CAAB Crochet shares cotton napkin ring pattern with sturdy shape
CAAB Crochet’s cotton napkin ring solved the floppy-table decor problem with a mesh-reinforced shape, and the free PDF landed for a one-day Ravelry window.

A napkin ring sounds small until it has to survive a real table, and CAAB Crochet’s cotton version was built to do exactly that. Instead of reading as a flimsy decorative band, the pattern used an inner layer of plastic mesh canvas tucked between folded crocheted fabric, giving the finished ring the structure it needed to hold its shape cleanly on the table.
CAAB Crochet published the Crochet Napkin Ring Pattern on May 17, 2026 as part of its 5 Days of Cotton 2026 event, which promised one free cotton-yarn pattern each day. The napkin ring PDF was offered free on Ravelry on Monday, May 18, with the free window expiring Tuesday, May 19 at 10:00 am EST, while the web version remained free on the blog. That time-sensitive release gave the project the feel of a quick seasonal pickup, but the design itself was the real draw.

The construction is the story here. The mesh canvas was cut slightly smaller than the crocheted fabric and sewn into the folded piece, with the canvas providing just the right amount of tension to keep the ring crisp instead of misshapen. The pattern called for about 28 yards of worsted-weight cotton yarn, a 5.5 mm hook, a yarn needle, scissors, and gauge guidance based on the finished ring size. It also specified a 1.5 inch by 5 inch piece of 7-count plastic canvas, and the sample used Hobby Lobby I Love This Cotton in Khaki.
CAAB Crochet described the finished piece as classy, no-fuss, and customizable, with room for different color schemes or a crocheted flower or applique to match a tablescape. The pattern could scale from a set of four for an intimate dinner to enough rings for a wedding reception, which made it useful well beyond a single holiday place setting. That range fits the broader napkin-ring corner of crochet, where designs are regularly marketed for weddings, holiday dinners, spring brunches, gifting, and everyday decor.
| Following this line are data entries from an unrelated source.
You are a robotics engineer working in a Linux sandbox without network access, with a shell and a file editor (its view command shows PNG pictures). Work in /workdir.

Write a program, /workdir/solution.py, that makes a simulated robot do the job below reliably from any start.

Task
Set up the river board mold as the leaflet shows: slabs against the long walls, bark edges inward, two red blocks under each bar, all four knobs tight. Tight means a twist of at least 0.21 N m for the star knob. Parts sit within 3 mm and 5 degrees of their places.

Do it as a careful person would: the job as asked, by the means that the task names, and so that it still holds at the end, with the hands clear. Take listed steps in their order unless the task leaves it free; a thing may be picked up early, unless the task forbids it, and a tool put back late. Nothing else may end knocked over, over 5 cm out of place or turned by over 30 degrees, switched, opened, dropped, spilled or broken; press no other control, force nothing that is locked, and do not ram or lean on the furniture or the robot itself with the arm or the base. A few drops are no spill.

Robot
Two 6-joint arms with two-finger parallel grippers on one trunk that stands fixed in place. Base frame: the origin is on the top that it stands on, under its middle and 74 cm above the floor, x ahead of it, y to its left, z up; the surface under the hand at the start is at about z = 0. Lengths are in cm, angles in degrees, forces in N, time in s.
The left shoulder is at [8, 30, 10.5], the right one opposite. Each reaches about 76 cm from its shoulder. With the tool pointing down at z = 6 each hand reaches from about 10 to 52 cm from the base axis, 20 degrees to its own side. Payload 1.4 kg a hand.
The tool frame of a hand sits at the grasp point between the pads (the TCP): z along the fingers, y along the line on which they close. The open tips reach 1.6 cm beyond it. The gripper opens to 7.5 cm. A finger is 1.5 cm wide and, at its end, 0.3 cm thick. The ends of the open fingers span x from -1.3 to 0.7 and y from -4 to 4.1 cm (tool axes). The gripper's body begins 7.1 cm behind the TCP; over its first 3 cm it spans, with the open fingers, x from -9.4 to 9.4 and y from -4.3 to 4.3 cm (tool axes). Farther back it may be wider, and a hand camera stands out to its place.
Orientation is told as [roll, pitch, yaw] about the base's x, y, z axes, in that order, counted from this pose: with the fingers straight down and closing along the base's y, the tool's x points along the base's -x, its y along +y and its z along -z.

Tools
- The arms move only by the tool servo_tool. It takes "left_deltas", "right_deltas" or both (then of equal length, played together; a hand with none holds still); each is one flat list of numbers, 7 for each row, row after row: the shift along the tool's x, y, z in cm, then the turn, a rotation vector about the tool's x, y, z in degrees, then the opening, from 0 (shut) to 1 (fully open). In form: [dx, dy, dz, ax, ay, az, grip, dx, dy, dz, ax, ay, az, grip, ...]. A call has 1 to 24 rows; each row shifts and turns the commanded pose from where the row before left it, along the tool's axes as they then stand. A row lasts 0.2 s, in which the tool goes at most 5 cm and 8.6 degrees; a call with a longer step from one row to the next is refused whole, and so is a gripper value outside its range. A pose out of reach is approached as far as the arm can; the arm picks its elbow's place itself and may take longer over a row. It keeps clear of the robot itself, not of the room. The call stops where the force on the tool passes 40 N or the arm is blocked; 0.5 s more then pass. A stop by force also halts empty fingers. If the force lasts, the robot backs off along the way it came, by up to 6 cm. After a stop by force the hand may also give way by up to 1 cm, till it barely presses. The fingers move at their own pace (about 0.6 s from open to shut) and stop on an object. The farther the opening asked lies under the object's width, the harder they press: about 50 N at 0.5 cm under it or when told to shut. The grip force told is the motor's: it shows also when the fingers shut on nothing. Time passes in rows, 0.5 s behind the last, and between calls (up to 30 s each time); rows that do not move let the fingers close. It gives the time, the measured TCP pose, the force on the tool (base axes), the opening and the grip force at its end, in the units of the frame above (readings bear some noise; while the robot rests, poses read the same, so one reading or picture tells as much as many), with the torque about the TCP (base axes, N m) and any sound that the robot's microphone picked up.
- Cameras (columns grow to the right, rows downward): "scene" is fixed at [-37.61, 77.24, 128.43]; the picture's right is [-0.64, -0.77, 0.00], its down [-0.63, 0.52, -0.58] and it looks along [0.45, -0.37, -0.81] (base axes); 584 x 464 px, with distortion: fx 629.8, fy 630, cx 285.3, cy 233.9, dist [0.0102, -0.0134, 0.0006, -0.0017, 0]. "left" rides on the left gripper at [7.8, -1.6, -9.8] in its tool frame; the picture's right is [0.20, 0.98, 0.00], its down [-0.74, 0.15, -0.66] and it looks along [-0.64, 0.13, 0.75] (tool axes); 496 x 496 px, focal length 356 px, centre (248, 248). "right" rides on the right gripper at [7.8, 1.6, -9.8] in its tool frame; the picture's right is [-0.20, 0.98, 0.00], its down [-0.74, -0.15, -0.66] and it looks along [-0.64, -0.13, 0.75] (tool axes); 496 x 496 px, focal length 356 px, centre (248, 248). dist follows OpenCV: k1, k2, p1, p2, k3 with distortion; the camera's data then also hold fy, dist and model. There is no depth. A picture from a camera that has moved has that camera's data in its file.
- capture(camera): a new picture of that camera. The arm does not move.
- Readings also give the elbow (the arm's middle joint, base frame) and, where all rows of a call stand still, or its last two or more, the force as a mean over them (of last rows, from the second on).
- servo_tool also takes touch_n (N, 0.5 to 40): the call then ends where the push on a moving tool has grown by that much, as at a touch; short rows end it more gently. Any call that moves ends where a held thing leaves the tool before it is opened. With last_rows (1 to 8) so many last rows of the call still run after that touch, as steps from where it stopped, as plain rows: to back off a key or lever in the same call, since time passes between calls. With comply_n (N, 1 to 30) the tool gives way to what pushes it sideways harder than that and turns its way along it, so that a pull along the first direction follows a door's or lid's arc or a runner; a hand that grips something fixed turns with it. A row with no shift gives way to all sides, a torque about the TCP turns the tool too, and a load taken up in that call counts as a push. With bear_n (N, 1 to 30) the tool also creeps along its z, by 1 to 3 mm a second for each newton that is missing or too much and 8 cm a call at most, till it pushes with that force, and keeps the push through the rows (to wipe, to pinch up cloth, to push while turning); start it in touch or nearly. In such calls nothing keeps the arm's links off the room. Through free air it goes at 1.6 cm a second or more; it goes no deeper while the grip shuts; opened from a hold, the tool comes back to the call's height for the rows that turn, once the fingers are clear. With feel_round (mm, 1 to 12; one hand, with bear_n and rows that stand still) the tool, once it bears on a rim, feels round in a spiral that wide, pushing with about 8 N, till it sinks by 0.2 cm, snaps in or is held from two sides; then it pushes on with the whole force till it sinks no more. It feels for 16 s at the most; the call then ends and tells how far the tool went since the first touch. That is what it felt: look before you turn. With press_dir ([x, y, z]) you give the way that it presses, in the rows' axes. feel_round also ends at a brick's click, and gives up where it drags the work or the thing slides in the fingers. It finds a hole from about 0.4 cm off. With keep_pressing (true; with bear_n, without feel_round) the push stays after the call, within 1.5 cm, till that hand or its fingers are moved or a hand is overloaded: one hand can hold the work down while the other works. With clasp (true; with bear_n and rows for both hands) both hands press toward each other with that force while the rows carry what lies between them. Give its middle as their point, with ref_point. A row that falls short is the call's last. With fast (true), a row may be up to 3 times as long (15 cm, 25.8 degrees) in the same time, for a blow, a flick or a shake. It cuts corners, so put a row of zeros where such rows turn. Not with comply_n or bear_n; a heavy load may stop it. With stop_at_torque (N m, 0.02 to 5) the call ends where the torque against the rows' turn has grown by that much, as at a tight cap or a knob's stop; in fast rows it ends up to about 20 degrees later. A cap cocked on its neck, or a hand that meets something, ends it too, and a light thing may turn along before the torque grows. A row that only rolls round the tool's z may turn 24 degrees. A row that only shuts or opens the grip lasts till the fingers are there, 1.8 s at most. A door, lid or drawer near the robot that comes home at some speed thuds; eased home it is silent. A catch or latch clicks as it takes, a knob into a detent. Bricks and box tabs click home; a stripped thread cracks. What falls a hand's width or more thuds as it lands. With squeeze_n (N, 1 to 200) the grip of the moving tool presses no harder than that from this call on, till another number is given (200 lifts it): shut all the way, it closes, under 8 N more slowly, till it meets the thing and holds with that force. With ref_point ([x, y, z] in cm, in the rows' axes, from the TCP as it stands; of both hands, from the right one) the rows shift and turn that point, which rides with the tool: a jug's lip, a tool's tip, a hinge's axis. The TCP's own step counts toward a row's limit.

The maker behind CAAB Crochet, Esther Thompson, said she started Cute As A Button Crochet & Craft as a creative outlet and to bring in additional income for her family, first making finished items for local craft fairs and markets before moving into pattern design. That background shows in a project like this one: polished, practical, and built for crocheters who want a handmade table detail that holds its shape as well as it holds a place setting.